От большого ли кресла или от ослабших плеч она не выглядела сейчас крупной, большой женщиной. Она уменьшилась.

– Понимать, может быть, и понимаю, Людочка, но не разделяю. А почему уж вы так сразу об операции?

– Ну, надо быть ко всему…

– А почему вы тогда не пришли раньше? Уж вы-то – знаете…

– Да вот так, Дормидонт Тихонович! – вздохнула Донцова. – Жизнь такая, крутишься, крутишься. Конечно, надо было раньше… Да не так-то у меня и запущено, не думайте! – К ней возвращалась её убыстрённая деловая манера. – Но почему такая несправедливость: почему меня, онколога, должна настичь именно онкологическая болезнь, когда я их все знаю, когда представляю все сопутствия, последствия, осложнения?..

– Никакой тут несправедливости нет, – басовостью и отмеренностью очень убеждал его голос. – Напротив, это в высшей степени справедливо. Это самое верное испытание для врача: заболеть по своей специальности.

(В чём же тут справедливо? В чём тут верно? Он рассуждает так потому, что не заболел сам.)

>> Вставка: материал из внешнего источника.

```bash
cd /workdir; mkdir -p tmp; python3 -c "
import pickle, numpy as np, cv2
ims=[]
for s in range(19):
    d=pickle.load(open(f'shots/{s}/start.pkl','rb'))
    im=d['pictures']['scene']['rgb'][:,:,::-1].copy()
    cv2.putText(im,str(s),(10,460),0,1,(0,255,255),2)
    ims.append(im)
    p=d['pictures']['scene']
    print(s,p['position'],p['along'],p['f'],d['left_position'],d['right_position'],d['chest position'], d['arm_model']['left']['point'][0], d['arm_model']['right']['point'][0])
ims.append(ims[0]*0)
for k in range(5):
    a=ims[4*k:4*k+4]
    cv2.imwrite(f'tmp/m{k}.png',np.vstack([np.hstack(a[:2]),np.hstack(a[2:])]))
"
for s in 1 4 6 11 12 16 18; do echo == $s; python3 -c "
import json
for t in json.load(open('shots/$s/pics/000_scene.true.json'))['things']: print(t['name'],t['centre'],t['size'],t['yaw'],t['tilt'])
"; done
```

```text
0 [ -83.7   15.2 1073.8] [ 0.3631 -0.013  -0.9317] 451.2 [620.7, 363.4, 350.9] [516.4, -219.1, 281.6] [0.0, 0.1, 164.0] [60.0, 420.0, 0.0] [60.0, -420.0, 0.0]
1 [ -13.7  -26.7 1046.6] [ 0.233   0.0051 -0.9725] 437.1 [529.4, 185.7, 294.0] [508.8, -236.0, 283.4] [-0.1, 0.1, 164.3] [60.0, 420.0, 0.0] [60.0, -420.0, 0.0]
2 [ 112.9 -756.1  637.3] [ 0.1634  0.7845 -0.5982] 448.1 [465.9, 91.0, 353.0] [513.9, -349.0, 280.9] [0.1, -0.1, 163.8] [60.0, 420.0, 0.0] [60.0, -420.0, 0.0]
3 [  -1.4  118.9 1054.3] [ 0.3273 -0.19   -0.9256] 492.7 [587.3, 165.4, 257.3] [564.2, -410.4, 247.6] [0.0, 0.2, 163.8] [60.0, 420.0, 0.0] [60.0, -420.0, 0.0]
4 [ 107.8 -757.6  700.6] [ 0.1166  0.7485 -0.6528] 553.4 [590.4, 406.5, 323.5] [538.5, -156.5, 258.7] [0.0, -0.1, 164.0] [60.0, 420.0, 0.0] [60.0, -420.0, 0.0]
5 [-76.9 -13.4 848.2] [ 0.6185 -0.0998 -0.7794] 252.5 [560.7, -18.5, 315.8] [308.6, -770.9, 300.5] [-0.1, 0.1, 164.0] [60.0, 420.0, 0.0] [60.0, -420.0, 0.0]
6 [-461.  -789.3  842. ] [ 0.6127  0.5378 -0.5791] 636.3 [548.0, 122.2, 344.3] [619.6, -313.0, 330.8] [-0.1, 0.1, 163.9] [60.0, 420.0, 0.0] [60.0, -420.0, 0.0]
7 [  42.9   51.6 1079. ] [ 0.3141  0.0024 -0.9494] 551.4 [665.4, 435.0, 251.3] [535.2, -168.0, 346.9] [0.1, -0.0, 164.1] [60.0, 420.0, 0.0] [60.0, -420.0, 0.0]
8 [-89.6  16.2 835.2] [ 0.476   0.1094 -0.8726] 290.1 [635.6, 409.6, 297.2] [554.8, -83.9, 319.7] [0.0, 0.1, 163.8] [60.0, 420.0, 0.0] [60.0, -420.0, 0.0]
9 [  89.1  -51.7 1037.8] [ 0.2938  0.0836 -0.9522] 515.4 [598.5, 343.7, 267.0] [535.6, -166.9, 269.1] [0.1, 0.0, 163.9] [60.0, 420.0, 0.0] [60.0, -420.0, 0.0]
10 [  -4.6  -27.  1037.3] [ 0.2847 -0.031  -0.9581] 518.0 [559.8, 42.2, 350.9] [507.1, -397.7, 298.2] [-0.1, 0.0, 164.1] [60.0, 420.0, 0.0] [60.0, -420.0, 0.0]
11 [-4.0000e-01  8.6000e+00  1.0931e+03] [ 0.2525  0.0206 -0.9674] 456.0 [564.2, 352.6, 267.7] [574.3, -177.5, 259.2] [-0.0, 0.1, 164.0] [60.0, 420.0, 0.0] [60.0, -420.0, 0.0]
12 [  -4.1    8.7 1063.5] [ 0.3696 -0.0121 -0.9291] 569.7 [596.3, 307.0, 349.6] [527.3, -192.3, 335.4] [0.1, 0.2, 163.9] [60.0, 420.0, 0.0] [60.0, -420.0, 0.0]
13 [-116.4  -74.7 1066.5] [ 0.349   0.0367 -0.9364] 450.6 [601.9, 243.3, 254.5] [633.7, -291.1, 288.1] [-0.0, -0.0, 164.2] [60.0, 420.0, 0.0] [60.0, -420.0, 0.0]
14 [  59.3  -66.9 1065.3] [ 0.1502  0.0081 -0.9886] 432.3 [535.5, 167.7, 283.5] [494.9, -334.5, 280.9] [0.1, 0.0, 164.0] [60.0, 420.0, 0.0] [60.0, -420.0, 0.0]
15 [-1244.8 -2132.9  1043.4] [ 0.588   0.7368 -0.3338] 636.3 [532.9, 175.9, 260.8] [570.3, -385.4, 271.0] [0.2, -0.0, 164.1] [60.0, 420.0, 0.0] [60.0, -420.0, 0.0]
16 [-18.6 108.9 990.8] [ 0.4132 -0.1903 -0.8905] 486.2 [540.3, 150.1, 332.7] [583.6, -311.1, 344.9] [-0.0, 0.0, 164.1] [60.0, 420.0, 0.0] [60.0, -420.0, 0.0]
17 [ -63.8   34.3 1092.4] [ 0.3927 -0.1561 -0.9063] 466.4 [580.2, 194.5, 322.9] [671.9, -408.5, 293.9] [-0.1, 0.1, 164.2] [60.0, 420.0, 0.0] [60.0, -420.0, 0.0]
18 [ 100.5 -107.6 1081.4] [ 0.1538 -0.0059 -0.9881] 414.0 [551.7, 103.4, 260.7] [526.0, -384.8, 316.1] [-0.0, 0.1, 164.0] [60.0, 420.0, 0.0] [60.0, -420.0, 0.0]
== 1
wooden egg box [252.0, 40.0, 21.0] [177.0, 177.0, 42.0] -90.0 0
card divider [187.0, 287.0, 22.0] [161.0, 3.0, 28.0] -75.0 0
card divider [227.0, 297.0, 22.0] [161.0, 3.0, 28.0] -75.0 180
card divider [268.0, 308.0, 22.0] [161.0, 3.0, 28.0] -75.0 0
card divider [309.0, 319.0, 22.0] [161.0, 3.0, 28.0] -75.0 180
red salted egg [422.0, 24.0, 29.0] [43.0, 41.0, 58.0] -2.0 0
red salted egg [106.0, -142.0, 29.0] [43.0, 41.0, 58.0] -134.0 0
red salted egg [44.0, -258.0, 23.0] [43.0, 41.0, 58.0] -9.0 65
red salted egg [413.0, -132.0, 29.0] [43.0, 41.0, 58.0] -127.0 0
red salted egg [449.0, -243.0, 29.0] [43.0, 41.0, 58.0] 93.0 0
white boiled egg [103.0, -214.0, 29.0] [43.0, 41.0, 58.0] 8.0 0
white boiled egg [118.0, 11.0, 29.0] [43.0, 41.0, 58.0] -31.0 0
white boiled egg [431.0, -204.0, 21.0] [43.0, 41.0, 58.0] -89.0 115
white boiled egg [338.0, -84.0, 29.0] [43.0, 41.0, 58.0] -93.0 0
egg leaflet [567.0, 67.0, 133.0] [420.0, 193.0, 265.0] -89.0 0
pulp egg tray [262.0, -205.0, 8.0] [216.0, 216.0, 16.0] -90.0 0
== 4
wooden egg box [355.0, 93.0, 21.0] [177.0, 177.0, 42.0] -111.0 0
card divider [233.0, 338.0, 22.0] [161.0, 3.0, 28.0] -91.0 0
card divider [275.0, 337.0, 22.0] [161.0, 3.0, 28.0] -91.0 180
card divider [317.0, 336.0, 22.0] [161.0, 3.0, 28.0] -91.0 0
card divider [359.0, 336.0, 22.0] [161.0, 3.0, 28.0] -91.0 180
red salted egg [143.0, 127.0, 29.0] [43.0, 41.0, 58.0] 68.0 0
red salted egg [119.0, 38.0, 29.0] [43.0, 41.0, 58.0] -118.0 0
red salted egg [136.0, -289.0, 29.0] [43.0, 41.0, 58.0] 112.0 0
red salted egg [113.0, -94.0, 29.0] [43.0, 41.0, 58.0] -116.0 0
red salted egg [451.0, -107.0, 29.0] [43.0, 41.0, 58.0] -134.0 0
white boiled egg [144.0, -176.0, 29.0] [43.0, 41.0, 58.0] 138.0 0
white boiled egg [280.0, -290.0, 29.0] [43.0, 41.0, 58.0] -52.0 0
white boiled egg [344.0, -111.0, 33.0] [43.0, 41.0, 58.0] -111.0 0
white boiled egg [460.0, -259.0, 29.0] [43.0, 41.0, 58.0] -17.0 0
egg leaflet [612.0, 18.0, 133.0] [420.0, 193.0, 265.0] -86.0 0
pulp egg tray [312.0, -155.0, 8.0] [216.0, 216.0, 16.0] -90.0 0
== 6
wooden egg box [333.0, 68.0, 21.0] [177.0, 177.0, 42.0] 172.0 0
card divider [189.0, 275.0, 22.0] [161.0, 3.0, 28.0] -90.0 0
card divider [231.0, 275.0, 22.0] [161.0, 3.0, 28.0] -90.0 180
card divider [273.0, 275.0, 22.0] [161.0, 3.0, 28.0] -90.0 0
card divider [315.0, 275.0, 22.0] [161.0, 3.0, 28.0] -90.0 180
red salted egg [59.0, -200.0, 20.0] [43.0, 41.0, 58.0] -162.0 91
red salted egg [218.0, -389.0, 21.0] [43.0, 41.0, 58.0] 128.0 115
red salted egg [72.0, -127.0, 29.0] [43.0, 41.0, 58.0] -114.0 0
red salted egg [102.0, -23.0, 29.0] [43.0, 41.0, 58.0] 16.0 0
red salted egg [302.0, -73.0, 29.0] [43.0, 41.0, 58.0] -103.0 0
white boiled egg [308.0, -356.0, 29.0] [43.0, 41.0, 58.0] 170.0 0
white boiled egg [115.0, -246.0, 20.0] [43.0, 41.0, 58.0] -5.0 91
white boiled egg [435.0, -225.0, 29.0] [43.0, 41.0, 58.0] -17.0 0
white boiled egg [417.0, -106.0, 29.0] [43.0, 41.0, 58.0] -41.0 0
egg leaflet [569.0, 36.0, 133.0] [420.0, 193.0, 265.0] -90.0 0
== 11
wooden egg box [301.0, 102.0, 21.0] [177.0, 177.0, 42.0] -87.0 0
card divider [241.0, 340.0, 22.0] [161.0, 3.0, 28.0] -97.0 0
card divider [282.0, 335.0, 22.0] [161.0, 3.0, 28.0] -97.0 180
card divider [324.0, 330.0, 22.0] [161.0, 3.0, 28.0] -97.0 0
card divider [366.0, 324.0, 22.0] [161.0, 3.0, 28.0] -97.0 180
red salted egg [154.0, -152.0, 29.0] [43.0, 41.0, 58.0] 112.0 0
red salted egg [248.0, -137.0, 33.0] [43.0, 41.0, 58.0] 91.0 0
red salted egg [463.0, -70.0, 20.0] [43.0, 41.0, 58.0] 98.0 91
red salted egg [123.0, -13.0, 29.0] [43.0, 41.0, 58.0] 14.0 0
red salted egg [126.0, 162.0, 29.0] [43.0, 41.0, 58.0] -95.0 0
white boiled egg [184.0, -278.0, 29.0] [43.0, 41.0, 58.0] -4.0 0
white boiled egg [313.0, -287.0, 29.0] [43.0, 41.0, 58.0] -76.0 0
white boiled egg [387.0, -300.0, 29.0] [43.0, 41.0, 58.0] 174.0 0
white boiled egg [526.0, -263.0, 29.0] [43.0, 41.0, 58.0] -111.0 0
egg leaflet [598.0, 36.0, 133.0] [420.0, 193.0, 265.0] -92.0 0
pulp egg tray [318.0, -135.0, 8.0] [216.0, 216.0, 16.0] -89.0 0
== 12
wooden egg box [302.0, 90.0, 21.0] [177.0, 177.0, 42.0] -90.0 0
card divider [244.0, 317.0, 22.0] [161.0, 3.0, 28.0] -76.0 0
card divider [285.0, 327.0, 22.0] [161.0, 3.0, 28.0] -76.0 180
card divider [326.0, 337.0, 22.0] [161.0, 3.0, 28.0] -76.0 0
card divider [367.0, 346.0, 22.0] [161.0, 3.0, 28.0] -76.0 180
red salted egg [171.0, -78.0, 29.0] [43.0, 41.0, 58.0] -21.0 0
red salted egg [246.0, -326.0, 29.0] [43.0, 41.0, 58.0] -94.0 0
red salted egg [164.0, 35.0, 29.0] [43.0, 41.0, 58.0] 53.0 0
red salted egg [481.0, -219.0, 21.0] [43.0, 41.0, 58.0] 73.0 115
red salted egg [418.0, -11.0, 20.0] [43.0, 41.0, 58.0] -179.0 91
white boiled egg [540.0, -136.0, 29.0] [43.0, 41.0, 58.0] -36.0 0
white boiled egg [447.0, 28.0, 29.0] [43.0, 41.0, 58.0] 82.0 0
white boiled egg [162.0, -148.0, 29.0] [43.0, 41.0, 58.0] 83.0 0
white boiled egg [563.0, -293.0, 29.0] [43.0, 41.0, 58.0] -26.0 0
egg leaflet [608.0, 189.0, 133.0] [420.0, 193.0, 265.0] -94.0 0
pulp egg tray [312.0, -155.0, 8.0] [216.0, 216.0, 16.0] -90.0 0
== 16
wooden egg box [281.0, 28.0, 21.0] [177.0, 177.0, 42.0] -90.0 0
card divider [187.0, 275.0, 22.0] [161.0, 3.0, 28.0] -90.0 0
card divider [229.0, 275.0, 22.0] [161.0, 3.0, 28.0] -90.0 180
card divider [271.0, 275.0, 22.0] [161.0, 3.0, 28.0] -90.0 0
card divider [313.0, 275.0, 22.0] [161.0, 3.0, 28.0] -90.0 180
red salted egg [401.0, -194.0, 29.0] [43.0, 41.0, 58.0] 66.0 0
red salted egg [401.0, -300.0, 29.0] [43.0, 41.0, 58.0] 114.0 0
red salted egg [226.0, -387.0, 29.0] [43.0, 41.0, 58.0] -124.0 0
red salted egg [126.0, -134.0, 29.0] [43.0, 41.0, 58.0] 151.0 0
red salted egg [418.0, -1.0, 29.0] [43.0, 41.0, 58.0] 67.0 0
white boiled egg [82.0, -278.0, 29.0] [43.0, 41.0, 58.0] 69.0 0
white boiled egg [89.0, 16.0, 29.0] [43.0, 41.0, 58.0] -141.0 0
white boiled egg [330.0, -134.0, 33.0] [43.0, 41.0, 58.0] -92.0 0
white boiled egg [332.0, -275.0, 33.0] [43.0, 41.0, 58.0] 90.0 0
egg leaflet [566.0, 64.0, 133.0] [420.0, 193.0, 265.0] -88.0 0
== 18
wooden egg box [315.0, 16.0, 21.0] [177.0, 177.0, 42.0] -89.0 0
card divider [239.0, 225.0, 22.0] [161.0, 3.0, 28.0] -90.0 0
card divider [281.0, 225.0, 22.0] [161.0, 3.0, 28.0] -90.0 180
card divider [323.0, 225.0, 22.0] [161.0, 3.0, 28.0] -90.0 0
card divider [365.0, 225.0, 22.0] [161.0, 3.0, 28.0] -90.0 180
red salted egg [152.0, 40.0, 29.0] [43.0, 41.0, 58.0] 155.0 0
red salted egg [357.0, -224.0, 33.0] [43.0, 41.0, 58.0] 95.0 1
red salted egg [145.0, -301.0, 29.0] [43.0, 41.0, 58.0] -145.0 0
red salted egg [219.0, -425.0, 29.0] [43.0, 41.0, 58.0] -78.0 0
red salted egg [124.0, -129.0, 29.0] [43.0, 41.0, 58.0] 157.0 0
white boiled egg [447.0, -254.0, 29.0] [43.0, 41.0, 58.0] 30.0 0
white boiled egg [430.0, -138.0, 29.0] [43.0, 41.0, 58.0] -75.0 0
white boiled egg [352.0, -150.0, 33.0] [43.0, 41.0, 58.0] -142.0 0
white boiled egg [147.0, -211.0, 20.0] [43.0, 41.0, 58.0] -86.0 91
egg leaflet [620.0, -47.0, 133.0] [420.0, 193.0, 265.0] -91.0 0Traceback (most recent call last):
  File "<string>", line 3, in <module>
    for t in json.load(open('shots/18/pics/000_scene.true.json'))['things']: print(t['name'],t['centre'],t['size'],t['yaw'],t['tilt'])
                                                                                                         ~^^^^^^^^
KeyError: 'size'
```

– Вы Паню Фёдорову помните, сестру? Она говорила: «Ой, что это я неласковая с больными стала? Пора мне опять в больнице полежать…»

– Никогда не думала, что буду так переживать! – хрустнула Донцова пальцами в пальцах.

И всё-таки сейчас она меньше изводилась, чем всё последнее время.

– Так что ж вы у себя наблюдаете?

Она стала рассказывать, сперва в общих чертах, однако он потребовал дотонка?.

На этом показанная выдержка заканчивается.